March 12th, 2020 at 11:11 PM ^
Should be all Michigan “schools” closed.
March 13th, 2020 at 12:15 AM ^
I was about to say I appreciate the aggressive responses around the country but closing the entire state of Michigan seems a tad harsh.
For now.
He never completed school.
March 13th, 2020 at 10:14 AM ^
Just because you got your Grade 10 you think you're hot stuff, with your book learning!
March 12th, 2020 at 11:12 PM ^
Most schools the last week was already spring break. But not mine. So I'm off for a month after tomorrow, but might call in anyway. I've got what I think (and my pulmonologist agrees) is an asthma flare up. But not sure there's any sense risking it.
In Michigan, the K-12 spring break is in three weeks.

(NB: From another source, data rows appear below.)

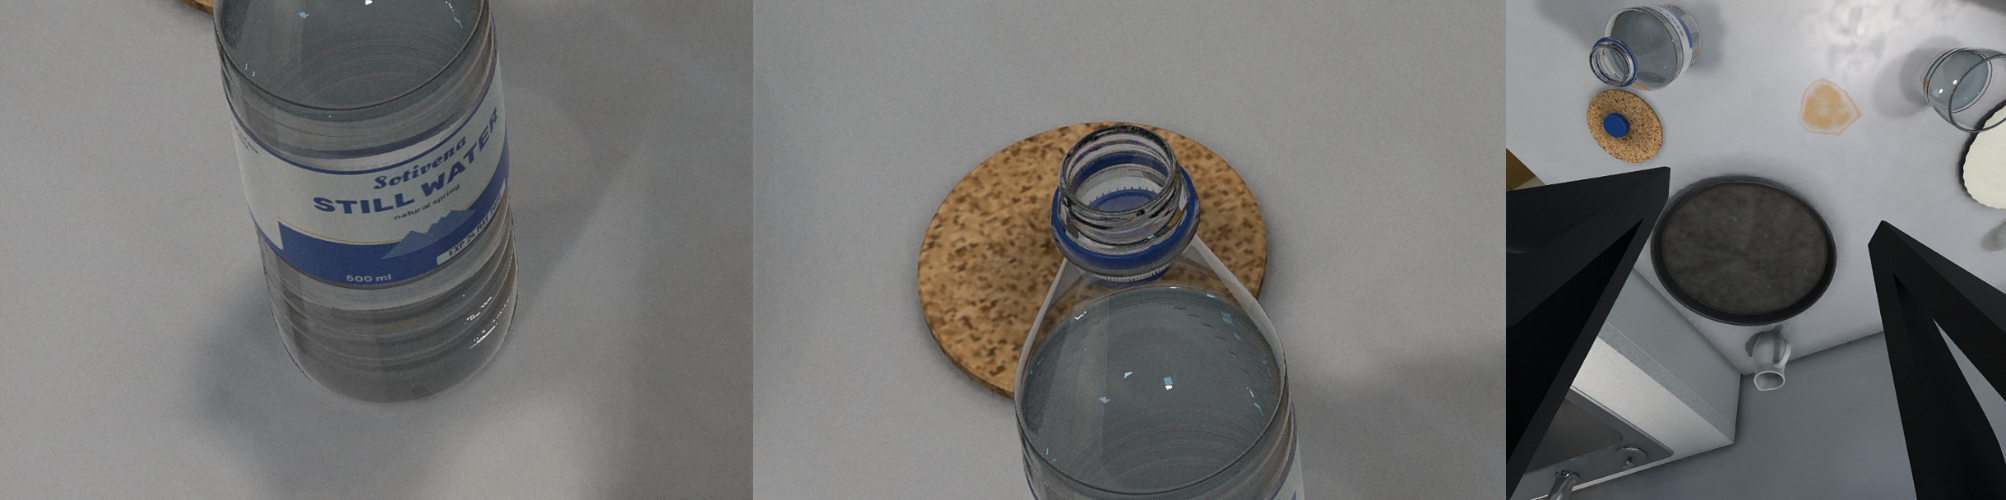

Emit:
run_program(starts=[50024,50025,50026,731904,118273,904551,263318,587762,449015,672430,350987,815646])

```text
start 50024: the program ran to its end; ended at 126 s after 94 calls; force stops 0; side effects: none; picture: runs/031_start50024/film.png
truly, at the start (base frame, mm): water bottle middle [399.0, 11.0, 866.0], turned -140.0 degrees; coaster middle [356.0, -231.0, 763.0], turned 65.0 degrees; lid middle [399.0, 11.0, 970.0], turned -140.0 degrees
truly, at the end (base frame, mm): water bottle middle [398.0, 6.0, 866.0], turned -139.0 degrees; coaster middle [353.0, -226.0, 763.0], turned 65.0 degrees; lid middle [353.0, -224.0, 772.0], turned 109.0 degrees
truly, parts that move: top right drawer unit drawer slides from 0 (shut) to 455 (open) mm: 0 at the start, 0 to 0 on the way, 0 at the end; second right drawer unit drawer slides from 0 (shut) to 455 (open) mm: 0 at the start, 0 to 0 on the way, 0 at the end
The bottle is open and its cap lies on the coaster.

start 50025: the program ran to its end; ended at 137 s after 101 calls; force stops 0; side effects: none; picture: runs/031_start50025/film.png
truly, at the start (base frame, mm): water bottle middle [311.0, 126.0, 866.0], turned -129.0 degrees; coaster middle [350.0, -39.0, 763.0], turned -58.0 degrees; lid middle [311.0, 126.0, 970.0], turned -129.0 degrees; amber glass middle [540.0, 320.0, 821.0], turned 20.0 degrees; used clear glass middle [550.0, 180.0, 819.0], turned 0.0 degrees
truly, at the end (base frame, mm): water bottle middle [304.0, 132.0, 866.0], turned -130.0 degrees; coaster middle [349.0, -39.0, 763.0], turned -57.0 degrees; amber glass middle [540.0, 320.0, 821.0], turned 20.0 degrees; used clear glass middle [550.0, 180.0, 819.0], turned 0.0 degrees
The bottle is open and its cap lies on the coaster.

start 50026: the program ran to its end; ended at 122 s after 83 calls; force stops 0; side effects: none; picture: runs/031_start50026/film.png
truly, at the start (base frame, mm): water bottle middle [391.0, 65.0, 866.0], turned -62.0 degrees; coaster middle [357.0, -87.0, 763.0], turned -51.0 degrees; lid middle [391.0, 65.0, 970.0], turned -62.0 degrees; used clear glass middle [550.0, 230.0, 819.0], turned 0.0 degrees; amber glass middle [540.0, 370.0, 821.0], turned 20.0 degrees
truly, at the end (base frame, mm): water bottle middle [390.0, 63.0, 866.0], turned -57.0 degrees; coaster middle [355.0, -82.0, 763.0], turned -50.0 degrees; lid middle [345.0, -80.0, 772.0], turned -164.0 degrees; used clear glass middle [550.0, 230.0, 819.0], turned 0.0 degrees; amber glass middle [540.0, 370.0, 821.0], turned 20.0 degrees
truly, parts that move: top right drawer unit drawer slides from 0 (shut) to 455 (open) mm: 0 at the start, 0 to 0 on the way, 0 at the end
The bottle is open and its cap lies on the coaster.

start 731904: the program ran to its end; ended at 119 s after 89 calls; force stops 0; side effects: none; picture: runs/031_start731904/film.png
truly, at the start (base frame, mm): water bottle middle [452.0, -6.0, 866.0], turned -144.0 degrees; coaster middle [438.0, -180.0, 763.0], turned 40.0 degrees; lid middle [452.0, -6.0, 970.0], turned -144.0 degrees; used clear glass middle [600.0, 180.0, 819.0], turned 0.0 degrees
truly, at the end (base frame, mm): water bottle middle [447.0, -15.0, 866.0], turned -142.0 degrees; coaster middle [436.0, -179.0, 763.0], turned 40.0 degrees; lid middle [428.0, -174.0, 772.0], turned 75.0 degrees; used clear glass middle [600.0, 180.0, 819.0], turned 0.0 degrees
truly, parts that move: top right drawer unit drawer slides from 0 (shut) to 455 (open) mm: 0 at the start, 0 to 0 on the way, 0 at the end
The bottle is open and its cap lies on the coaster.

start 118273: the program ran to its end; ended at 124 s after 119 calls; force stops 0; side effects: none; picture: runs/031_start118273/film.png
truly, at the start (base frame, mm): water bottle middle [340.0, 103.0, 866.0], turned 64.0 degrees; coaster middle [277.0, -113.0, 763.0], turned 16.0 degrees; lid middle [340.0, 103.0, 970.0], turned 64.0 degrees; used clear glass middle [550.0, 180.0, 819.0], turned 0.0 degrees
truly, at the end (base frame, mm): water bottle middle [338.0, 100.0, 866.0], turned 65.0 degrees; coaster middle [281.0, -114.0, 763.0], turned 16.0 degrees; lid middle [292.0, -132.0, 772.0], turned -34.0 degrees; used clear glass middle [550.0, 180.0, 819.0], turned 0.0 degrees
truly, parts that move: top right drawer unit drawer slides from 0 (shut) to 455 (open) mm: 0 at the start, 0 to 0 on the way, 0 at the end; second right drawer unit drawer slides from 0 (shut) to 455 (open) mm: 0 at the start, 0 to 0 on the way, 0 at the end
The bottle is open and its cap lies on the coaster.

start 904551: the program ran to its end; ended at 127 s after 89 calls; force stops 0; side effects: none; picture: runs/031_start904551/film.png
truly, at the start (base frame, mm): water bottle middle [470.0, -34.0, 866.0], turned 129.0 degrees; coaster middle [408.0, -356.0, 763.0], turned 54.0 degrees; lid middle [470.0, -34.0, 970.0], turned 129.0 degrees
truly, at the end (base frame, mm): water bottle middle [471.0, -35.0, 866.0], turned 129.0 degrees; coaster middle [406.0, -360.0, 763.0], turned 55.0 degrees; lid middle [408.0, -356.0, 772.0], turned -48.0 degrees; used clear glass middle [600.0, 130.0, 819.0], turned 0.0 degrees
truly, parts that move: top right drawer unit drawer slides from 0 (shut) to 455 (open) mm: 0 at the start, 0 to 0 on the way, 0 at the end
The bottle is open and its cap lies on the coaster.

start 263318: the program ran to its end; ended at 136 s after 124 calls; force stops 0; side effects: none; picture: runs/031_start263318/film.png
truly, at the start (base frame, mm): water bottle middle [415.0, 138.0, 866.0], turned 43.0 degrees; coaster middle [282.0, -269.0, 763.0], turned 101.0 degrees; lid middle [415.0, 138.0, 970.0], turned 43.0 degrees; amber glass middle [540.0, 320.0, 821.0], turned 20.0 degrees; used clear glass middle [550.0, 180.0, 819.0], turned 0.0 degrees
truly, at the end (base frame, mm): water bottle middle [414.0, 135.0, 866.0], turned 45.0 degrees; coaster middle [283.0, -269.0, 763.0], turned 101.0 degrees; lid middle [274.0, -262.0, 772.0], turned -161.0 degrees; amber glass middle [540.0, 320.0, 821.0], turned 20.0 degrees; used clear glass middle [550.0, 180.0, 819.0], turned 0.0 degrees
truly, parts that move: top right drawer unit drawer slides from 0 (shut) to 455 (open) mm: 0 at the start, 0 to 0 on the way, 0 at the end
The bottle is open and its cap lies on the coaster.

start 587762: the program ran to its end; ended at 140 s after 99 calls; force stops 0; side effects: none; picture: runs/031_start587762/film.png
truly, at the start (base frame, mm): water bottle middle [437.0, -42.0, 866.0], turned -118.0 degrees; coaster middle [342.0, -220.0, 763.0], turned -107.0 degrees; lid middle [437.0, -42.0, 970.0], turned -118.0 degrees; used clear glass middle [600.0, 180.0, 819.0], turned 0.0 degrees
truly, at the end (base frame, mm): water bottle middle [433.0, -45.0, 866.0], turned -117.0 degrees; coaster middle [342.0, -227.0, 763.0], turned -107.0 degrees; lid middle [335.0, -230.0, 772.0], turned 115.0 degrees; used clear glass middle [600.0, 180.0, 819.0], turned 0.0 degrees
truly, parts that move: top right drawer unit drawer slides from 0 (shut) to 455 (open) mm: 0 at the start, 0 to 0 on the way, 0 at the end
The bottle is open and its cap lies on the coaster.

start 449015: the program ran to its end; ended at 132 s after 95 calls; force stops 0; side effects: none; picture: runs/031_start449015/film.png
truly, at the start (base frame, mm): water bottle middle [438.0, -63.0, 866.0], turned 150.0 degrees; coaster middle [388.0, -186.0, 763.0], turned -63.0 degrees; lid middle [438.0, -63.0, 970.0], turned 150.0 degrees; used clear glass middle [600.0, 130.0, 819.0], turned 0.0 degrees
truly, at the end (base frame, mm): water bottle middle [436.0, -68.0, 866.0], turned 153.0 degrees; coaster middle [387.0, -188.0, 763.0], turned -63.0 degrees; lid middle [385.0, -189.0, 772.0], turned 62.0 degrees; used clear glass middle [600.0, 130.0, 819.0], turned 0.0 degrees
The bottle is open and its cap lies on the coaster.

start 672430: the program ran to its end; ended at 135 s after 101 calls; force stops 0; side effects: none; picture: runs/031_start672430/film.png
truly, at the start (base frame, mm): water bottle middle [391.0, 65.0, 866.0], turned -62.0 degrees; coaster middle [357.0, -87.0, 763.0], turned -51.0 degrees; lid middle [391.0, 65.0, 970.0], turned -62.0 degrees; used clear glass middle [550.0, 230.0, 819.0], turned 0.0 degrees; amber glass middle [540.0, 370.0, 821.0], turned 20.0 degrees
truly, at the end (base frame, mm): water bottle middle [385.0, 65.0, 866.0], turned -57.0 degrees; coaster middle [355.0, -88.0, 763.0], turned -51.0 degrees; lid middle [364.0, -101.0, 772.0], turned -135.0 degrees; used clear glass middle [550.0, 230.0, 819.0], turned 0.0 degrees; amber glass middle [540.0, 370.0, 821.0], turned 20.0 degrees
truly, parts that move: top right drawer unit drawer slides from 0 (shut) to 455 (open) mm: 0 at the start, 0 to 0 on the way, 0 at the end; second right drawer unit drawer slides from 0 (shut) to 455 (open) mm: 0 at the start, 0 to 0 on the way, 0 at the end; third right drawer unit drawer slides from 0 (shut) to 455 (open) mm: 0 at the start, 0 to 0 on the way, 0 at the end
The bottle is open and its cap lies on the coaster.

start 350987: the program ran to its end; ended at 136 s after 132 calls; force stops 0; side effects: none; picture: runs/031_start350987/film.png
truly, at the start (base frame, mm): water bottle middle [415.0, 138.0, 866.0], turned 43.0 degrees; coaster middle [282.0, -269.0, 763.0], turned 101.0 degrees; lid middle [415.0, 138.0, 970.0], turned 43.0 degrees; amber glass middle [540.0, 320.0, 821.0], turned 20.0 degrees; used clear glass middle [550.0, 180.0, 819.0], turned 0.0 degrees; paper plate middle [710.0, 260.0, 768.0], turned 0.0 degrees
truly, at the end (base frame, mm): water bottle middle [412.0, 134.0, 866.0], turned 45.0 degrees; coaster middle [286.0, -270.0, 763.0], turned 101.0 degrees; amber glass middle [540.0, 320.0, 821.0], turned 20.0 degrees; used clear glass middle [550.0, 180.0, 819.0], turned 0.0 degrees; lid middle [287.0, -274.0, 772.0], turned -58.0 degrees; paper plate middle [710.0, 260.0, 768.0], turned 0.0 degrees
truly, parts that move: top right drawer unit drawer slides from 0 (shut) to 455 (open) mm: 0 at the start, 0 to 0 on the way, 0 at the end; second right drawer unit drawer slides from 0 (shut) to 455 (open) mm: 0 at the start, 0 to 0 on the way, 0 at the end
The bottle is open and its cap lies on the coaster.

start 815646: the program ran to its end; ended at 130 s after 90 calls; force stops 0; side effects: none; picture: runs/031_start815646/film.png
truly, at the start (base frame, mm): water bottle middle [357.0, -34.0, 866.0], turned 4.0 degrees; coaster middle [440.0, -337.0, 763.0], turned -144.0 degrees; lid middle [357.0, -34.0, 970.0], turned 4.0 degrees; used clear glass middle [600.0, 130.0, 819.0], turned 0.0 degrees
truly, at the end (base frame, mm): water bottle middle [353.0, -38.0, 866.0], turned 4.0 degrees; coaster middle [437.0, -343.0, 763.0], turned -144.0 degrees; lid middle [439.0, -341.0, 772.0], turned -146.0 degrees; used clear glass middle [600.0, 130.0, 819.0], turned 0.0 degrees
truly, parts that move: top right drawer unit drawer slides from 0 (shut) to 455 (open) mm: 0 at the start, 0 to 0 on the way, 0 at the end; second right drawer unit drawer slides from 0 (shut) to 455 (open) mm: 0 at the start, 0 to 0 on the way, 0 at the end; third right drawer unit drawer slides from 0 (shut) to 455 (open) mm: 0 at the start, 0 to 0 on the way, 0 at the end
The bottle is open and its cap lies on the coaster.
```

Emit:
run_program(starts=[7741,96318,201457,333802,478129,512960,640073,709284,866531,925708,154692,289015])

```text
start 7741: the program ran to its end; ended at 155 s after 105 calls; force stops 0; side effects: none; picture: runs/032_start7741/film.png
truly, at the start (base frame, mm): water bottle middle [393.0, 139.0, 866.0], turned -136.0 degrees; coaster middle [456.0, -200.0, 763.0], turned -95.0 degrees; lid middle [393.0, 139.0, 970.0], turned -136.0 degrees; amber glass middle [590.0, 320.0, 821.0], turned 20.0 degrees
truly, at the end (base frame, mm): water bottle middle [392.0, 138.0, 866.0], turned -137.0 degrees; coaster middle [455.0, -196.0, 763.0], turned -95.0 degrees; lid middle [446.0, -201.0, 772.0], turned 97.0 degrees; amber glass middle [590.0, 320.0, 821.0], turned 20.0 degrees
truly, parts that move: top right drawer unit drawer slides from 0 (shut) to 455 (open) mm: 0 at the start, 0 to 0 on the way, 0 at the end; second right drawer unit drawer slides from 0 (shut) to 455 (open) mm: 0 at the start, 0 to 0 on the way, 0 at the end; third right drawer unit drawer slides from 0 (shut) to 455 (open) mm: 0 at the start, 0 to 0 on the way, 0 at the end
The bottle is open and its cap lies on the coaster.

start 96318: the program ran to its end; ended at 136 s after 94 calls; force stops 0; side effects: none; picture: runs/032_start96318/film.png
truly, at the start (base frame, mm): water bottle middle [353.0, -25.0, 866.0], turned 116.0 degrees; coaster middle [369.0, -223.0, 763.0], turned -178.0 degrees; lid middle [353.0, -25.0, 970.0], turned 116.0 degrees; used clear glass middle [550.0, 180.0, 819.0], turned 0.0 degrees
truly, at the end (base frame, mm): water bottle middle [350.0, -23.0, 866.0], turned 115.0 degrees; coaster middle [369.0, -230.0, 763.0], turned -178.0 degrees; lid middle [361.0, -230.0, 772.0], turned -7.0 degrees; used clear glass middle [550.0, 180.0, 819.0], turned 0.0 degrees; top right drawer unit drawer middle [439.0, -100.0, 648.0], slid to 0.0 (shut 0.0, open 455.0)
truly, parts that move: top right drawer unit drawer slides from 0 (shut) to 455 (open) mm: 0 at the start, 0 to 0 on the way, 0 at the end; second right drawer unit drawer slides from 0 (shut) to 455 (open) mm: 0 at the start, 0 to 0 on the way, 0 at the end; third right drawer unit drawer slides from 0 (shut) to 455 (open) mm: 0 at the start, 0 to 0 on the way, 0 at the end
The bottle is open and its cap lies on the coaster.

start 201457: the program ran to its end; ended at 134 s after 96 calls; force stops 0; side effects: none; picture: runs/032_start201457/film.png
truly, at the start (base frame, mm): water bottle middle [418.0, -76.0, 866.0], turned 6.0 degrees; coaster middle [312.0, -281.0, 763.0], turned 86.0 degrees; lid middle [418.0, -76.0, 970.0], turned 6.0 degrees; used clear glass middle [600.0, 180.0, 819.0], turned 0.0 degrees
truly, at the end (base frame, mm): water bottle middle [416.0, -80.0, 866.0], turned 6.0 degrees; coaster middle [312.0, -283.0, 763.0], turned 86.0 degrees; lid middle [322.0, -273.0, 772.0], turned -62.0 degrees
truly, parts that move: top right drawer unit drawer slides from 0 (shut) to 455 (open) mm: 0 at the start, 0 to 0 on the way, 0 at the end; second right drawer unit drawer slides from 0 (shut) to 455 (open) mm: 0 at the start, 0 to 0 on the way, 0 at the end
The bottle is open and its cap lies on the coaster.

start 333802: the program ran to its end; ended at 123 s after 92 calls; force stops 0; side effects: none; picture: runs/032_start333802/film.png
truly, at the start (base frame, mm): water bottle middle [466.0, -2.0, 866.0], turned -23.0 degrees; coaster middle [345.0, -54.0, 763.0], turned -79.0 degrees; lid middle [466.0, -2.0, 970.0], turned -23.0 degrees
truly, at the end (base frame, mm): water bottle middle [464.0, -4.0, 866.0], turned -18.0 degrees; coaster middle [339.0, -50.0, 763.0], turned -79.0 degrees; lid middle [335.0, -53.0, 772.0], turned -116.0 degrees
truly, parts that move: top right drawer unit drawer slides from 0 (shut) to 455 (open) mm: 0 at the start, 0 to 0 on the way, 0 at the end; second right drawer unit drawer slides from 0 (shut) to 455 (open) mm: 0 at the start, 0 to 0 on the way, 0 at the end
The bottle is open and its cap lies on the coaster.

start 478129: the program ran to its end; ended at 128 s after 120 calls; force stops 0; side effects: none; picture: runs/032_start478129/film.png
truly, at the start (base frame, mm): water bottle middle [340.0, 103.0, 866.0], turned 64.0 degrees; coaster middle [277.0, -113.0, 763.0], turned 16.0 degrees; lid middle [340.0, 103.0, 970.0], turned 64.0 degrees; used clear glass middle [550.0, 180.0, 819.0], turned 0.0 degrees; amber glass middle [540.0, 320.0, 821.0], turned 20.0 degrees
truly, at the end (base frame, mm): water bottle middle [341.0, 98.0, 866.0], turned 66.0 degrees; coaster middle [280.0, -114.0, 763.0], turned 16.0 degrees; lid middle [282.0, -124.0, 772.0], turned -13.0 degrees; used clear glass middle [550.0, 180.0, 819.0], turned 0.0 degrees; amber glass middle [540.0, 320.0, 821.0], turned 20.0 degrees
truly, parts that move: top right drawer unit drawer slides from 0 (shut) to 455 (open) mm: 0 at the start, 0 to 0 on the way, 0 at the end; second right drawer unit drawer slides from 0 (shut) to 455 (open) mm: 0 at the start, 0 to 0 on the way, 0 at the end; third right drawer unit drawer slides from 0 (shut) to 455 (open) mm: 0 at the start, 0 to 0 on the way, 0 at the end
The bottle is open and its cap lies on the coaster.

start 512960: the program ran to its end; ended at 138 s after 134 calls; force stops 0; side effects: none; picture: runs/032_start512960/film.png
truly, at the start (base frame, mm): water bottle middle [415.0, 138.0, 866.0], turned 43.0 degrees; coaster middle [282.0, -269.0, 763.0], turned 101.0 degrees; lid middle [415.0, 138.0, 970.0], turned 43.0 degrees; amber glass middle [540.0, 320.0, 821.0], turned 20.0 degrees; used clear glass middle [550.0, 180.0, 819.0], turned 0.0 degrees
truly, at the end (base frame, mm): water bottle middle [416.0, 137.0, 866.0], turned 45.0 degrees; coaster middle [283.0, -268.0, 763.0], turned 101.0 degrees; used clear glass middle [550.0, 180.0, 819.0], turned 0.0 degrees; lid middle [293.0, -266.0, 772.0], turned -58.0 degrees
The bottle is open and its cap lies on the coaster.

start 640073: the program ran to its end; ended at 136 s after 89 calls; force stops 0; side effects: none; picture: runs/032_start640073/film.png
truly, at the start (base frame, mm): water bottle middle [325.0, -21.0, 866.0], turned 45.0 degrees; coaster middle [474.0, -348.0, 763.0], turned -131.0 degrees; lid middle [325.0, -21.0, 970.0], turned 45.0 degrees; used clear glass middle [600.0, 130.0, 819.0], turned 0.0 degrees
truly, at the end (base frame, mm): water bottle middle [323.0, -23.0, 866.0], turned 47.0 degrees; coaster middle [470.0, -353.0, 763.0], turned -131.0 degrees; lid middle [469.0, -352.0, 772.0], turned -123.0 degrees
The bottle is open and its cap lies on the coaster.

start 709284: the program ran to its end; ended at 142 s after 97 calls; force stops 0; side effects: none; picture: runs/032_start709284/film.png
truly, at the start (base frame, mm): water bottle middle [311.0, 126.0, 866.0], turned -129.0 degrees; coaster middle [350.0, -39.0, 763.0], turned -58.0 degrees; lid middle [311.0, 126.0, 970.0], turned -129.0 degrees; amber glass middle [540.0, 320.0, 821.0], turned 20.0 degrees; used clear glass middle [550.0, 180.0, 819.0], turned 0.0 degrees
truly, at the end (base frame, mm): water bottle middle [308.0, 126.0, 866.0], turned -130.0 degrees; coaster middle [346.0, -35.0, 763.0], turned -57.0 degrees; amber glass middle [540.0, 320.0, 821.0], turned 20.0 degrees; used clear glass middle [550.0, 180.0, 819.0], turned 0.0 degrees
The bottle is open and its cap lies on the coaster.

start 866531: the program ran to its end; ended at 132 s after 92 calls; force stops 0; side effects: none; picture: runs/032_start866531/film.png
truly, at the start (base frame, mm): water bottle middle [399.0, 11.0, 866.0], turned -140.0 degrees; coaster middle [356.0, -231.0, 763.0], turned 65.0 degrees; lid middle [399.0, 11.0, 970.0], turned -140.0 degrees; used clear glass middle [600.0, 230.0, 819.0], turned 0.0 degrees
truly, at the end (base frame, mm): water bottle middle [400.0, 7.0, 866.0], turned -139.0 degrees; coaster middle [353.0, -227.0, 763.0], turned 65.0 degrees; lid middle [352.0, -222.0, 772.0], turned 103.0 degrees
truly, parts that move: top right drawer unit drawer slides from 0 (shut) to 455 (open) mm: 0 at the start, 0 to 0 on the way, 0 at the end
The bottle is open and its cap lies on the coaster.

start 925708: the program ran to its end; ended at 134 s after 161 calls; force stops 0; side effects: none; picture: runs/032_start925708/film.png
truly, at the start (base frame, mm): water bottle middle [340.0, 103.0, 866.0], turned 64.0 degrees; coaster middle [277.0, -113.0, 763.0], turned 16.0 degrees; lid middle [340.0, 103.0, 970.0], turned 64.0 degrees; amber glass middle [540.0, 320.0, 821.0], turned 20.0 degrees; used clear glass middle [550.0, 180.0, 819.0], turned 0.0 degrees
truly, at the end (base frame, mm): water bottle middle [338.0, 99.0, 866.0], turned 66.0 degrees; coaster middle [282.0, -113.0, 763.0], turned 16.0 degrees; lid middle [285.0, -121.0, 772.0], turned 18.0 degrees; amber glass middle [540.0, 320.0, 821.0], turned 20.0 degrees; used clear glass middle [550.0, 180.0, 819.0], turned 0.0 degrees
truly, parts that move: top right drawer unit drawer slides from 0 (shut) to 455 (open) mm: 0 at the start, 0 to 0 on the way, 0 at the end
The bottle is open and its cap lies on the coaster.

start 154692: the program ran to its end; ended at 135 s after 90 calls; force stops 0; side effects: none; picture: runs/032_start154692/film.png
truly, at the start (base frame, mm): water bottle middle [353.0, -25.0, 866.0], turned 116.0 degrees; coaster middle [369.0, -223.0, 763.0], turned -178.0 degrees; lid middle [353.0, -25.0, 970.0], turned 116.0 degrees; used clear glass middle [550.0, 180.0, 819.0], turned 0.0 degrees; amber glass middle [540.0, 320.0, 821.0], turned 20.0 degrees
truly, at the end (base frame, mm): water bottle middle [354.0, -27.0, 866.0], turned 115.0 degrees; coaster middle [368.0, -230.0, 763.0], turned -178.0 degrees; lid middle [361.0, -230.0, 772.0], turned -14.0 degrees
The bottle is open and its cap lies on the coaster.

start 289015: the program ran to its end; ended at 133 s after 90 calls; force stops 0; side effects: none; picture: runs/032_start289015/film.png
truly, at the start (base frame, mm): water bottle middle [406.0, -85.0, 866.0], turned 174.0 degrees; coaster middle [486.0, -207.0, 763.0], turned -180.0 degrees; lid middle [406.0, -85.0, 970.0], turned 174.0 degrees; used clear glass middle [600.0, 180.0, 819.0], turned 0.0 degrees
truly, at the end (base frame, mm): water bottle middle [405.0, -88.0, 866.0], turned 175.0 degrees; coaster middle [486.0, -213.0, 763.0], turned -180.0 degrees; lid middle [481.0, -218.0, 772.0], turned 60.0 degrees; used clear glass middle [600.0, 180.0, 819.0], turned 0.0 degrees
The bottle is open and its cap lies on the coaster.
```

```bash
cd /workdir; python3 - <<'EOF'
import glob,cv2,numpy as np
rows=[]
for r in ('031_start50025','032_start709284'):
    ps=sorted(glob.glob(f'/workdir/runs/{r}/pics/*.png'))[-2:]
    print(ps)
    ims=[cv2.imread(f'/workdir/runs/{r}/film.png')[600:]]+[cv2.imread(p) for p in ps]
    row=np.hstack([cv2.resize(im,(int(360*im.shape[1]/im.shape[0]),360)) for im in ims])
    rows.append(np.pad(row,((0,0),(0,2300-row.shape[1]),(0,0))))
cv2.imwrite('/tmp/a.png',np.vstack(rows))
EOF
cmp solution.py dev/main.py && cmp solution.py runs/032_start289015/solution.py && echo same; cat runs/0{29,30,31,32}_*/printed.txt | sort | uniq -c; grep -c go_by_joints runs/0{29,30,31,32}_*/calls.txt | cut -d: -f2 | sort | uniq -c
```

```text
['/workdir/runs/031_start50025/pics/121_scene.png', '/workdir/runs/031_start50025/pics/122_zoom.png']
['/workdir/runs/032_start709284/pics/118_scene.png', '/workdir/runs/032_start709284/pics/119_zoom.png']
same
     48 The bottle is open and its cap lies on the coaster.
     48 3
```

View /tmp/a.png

It's uniform by county, not across the whole state. In Ann Arbor, for example, spring break was scheduled to run from March 30 through April 3, but the Plymouth-Canton spring break was scheduled to start the following week (April 6 - 10).
March 12th, 2020 at 11:19 PM ^
Great time to plan a vaca.....fuck ?
Darn, I'll have to delay the delivery of .50 cal M2 machine guns you ordered. I'll send you the specs for the fighting positions (with interlocking fields of fire) so you can have those built for when I do get there.
March 12th, 2020 at 11:56 PM ^
My wife is a teacher. Looks like she gets a nice long spring break.
March 13th, 2020 at 10:03 AM ^
my wife is a teacher also and was informed today she is to report 3/23 as normal and is expected to be at school while children are off for duration....they were not told why
My guess:
"in-service day" where they are forced to clean, because the admin won't pay for a real cleaning service.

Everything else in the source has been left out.